Ron Collins, fleet administrative officer for Municipality of Anchorage, AK, says the municipality currently only leases vehicles as a "piggyback" off a state lease. That means occasionally the state will lease vehicles and all of the state's political subdivisions can participate in the bid.

But Collins says he is currently working on a lease package for used vehicles, the municipality will be renting some vehicles for under six months, and will be leasing mid-size sedans, pickup trucks, and sport/utility vehicles.

Leasing prevents a department from having to spend a lot of money at once, and the lease comes out of the operational budget of each department that leases vehicles.

"We have a lot of temporary employees," Collins said. "Trying to maintain a fleet with people coming in and out is not easy. People come on board before you get the funds to buy a vehicle. Leasing will allow us to pick up vehicles for a few months."

Collins says he will put the lease to bid among leasing companies, finance companies, and dealerships. "We'll ask what they charge for a three-month rent, six-month rent, and one-year lease," Collins said.

EVs: Cities Have No Choice But to Lease

Some municipalities are leasing alternative-fuel vehicles, since most are only offered as leased vehicles and not for sale.

The City of Los Angeles currently has two EV-1s from General Motors on lease, and also has one Toyota RAV4 electric vehicle on lease, says Brian Smith, automotive engineer for the City of Los Angeles.

Smith says the city leases through municipal improvement corporations, which he says are "quasi-government agencies that sell tax-free bonds. "Basically, it's the city leasing from itself, then it pays off the bonds to own the property," Smith said.

Walter Burnett, building and maintenance superintendent for the City of Beverly Hills, CA, says the city is in the process of leasing six RAV4 electric vehicles.

Lease/Purchases Usually Come From Small Orders

Paul Rau, manager of municipal finance for Ford Credit Commercial Lending Services, says he can recall a state government coming to Ford Credit to lease about 350 vehicles.

But Rau says a majority of Ford Credit's business is from small orders, such as when a municipality needs only a few vehicles. Rau says Ford Credit's customers include states, municipalities, counties, and other governmental political subdivisions.

"Tax-exempt municipal financing and leasing is growing because it provides small and medium-size municipalities with the ability to acquire equipment without having to get approval on bond issues, which is how they usually get funding," Rau said. "With our municipal finance program, we work to place them into a structured municipal lease/purchase program, and they make payments over a period of time. The funding comes out of general funds, and not bond issues. Tax-exempt leasing has grown, especially among the smaller locales, as they've become acquainted with this type of financing. They're comfortable with it, it's cost-efficient for them, they're getting tax-exempt money without a lot of effort on their part, so they avoid a lot of the larger costs that go along with bond issues. That, plus interest rates have been pretty good. That has helped fuel the growth of the market."

Rau was asked about municipalities that are prohibited from borrowing money beyond the current fiscal year.

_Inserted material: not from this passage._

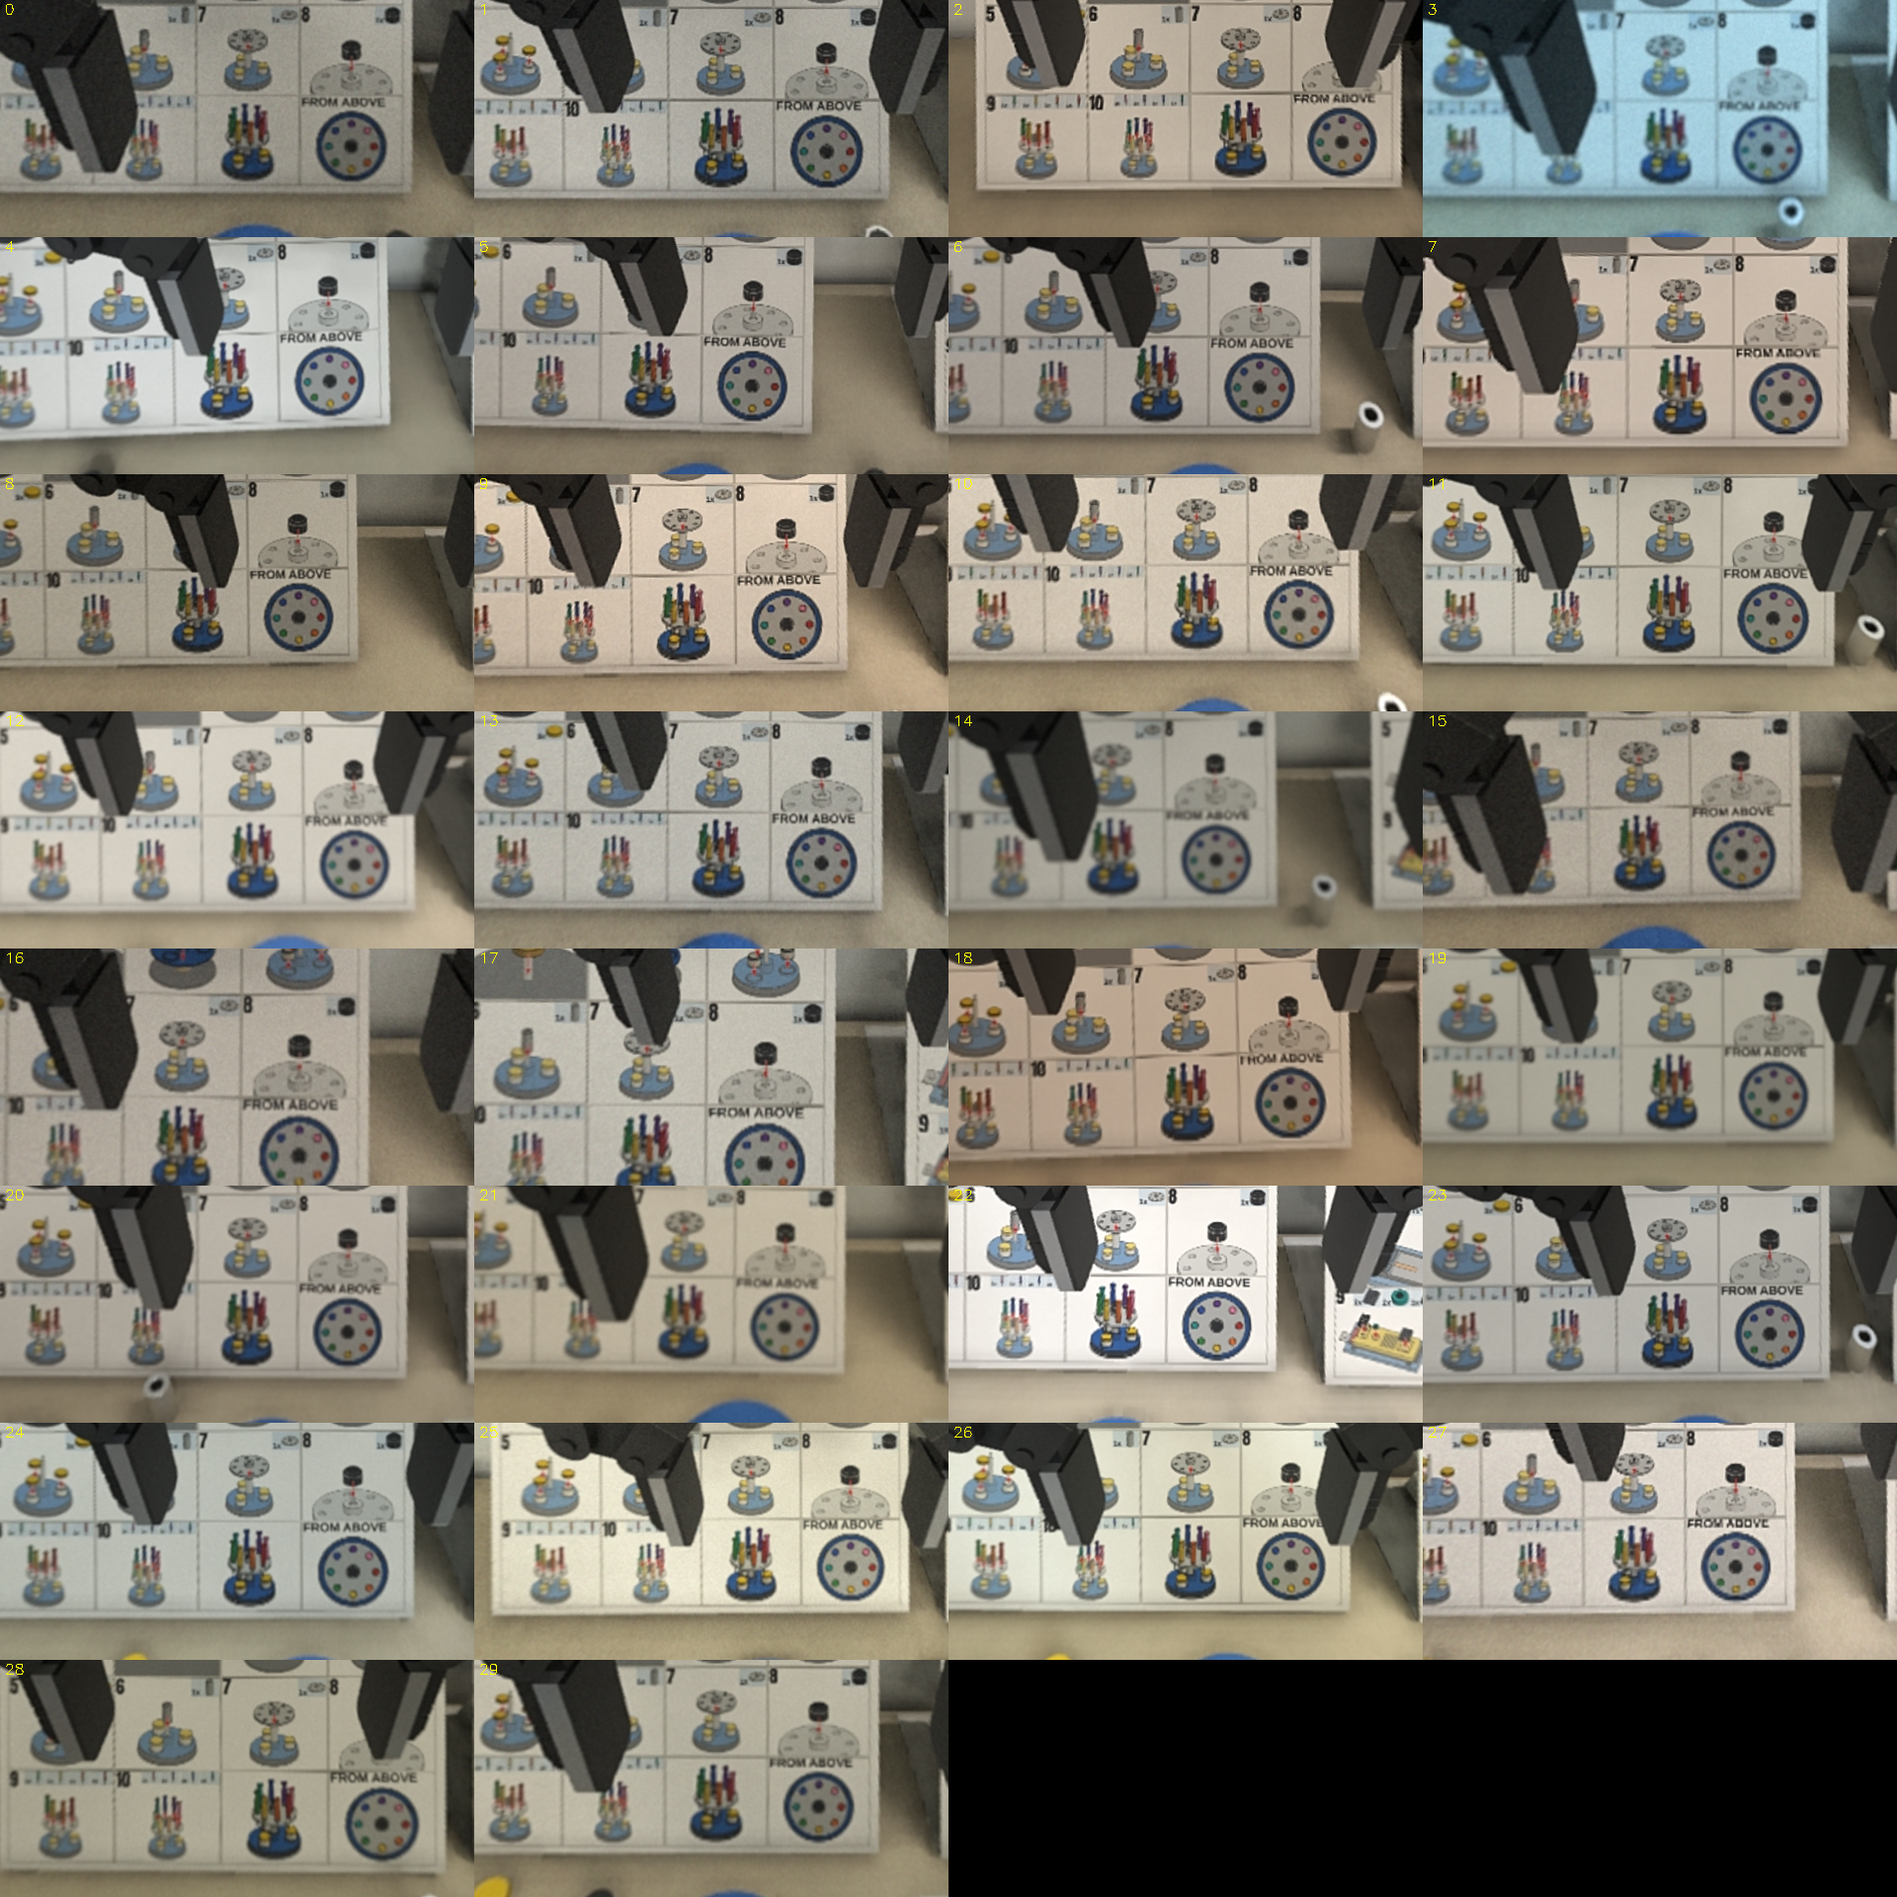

These municipalities must run on year-to-year contracts, but Rau said the contracts are structured with a non-appropriation clause, which permits municipalities to get out of the lease contract if they don't have the funding.

"In this case we're supporting them with equipment the city has to have - such as a fire truck, police car, or ambulance - to run the business of the city," Rau said. "So we're comfortable they're going to appropriate funds each year for those items. If funds are not appropriated in subsequent years, the municipality would not be technically obligated to continue the contract."

Rau said another trend is for states or municipalities to ask for a line of credit.